Intriga en Girona
Miguel Ventura, de 60 años, soltero, jornalero, dedicado al laboreo de pequeños terrenos, así como al aprovechamiento de leñas, corcho y otros productos del bosque, bajaba de la montaña después de haber gastado la jornada en tantear lo que daban de sí unos árboles. Con él había estado Bartolomé, su compañero, que vivía de alquiler en la misma masía. Había sido una jornada de duro trabajo. Y al emprender el regreso, Miguel se había parado en el pueblecito más cercano a comprar un kilo de pan porque había consumido todo lo que tenía, mientras que Bartolomé se adelantaba en la bicicleta para esperarle más adelante aprovechando que, aunque fría, hacía buena tarde, ya en el comienzo del ocaso. Miguel, pese a su edad, aparentaba una magnífica forma física y tenía un vigor que le hacía especialmente indicado para los trabajos a los que se dedicaba.

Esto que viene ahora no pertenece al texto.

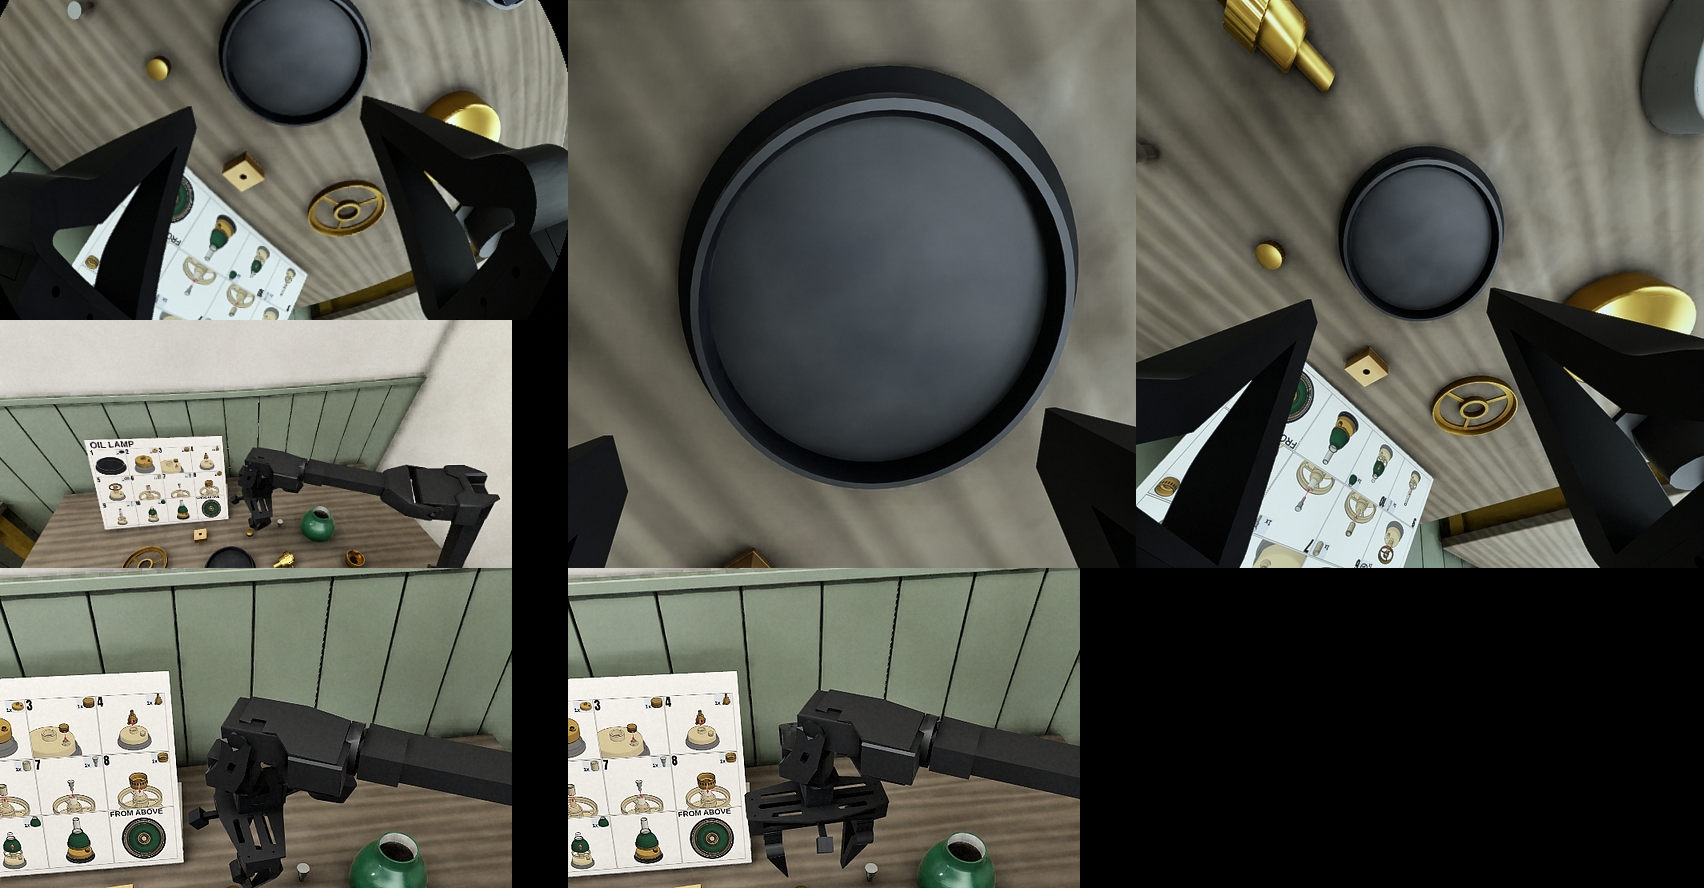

Desde hacía dos años residía en aquella zona, siempre en la masía donde disponía de una habitación espaciosa y con mucha luz. Había sido un buen trabajador y un hombre animoso, pero la muerte de su madre, tres años antes, significó un quebranto difícil de asumir, dando entonces un giro en su comportamiento, que se hizo más descuidado. Las cosas no le habían ido bien desde aquel momento. Por eso se alegró de que Bartolomé le propusiera compartir aquella oportunidad de los árboles de los que habrían de sacar un buen dinero. Era justo lo que necesitaba. Unos días de fuerte actividad que le proporcionaran buenos beneficios. Nunca había sido un hombre de trato fácil, pero desde que faltaba su madre, todavía se había enrarecido más. Era consciente de que no tenía muchos amigos, y de hecho, hasta el dueño de la masía quería echarlo desde algún tiempo atrás. Aunque, claro, había que reconocerle buenas razones, porque las cosas no se habían dado bien y debía el alquiler de seis meses. Eso hacía que no se fiara. Los que le conocían creían saber que guardaba a buen recaudo todo lo que tenía, incluso que llevaba todo su dinero encima, oculto en las botas o en algún lugar del pantalón. Miguel iba pensando en esta angustiosa situación mientras recorría el camino cercano al cementerio. Se preguntaba hasta dónde se habría adelantado Bartolomé con la bicicleta, pues no conseguía verlo por ningún lado. Bartolomé se había portado bien y había que darle las gracias por pensar en él para aquel trabajo que le devolvía la esperanza. Algo distraído observó al borde del camino unos ramajes de pino formando un puesto de cazador de conejos o perdices. Se acercó curioso, y cuando estaba a unos tres metros, se produjo el estampido. La violencia del disparo de la escopeta le alcanzó en el cuello provocándole heridas mortales. Caído en el suelo, observó impotente cómo el autor del disparo se acercaba sin dejar de apuntarle.
Un segundo después le descargaba otro tiro en la cabeza, matándolo en el acto. Un labrador había muerto de dos disparos. ¿Quién lo había matado? ¿Por qué lo habían asesinado?